G.P.: Abbiamo organizzato un repertorio di base, che è poi quello che è contenuto nel nostro CD Tandem Desàrpa, a cui cerchiamo di apportare aggiornamenti, man mano che capitano concerti da fare. C'è anche da dire che nel nostro repertorio ci sono diverse parti di improvvisazione, e ovviamente questo concorre a farci suonare in modo un po' diverso ogni concerto. Chi compone o propone un brano, propone anche una prima idea di arrangiamento in duo, che poi viene elaborata. Suonandolo possono nascere idee nuove, o un approccio diverso, come solitamente avviene quando ti confronti in modo propositivo con un altro musicista.

M.B.: Non abbiamo un vero e proprio metodo, suoniamo principalmente brani nostri nuovi o vecchi, cercando di ottenere un "nostro suono" e una certa varietà di sonorità.

AAJ: Quali sono le principali somiglianze e differenze tra voi nell'approccio alla musica e allo strumento?

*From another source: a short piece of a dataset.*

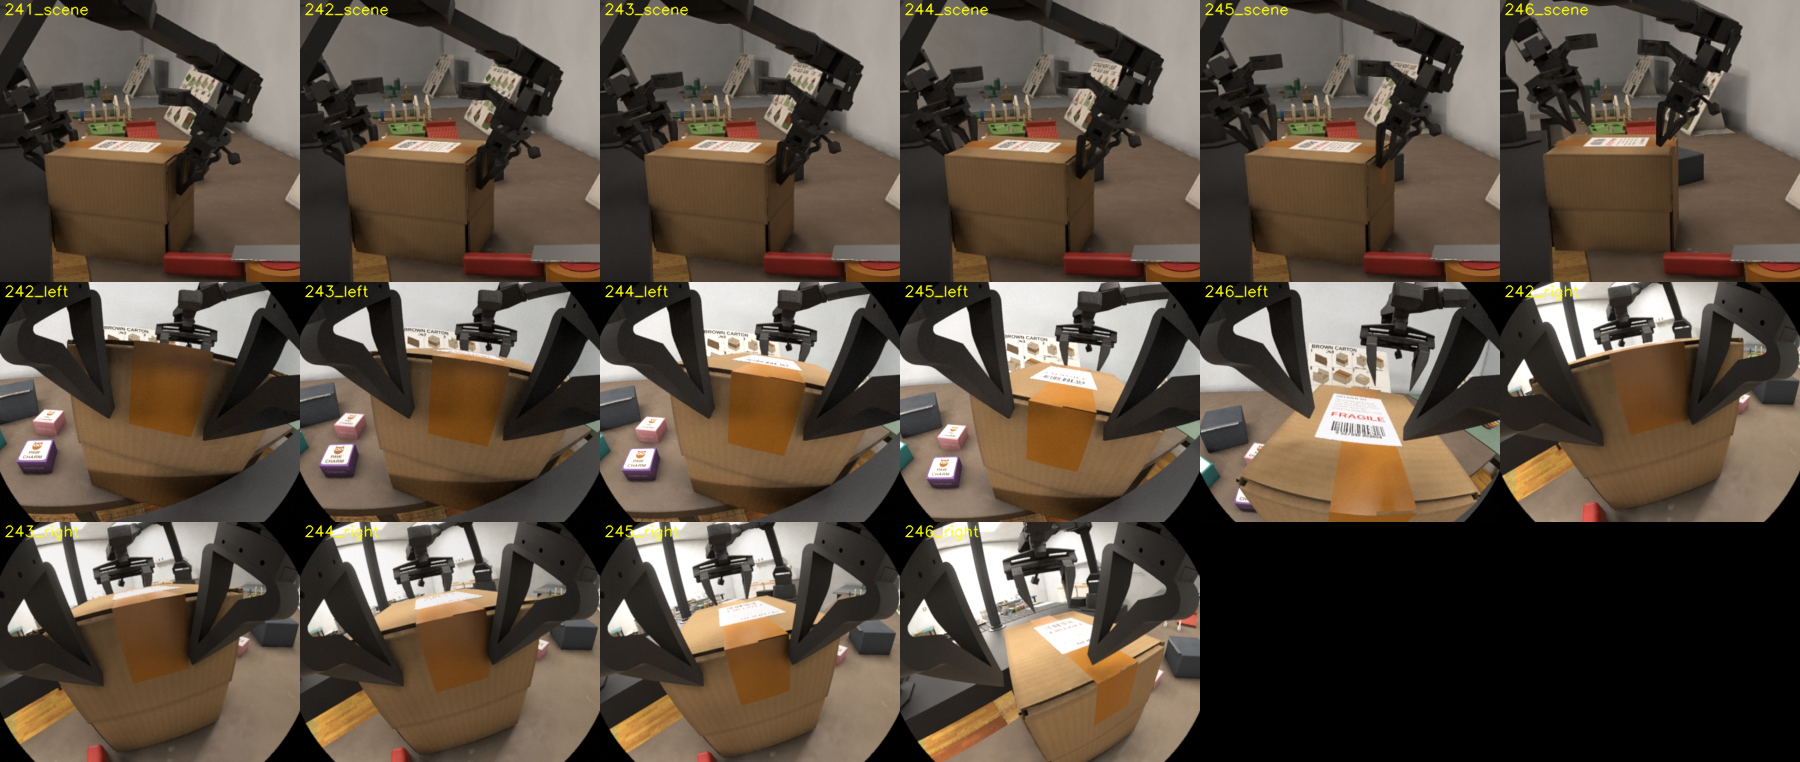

G.P.: Come dicevo, c'è il terreno comune del jazz europeo, l'ammirazione condivisa per Ralph Towner ed Egberto Gismonti, per John Abercrombie, John Scofield, Bill Frisell e Pat Metheny (per fare alcuni nomi), l'ascolto del jazz in generale, ma anche della musica classica. Le differenze poi sono legate alla nostra storia personale, il fingerstyle, il blues acustico, e il folk progressive nel mio caso, il jazz più sperimentale e il rock progressive per Maurizio. Questi percorsi individuali hanno creato nella nostra vita musicale delle caratteristiche specifiche, e hanno realizzato il nostro percorso artistico, che emerge ogni volta in cui ti metti in gioco per realizzare un progetto musicale.

M.B.: Abbiamo un approccio allo strumento molto differente, abbiamo suoni e colori diversi, ma questo è anche il bello, il nostro comune denominatore sono forse le nostre composizioni intrise di lirismo e influenze etniche.

AAJ: Pensi che la vostra collaborazione sia più avvantaggiata dalle somiglianze o dalle differenze che esistono tra voi?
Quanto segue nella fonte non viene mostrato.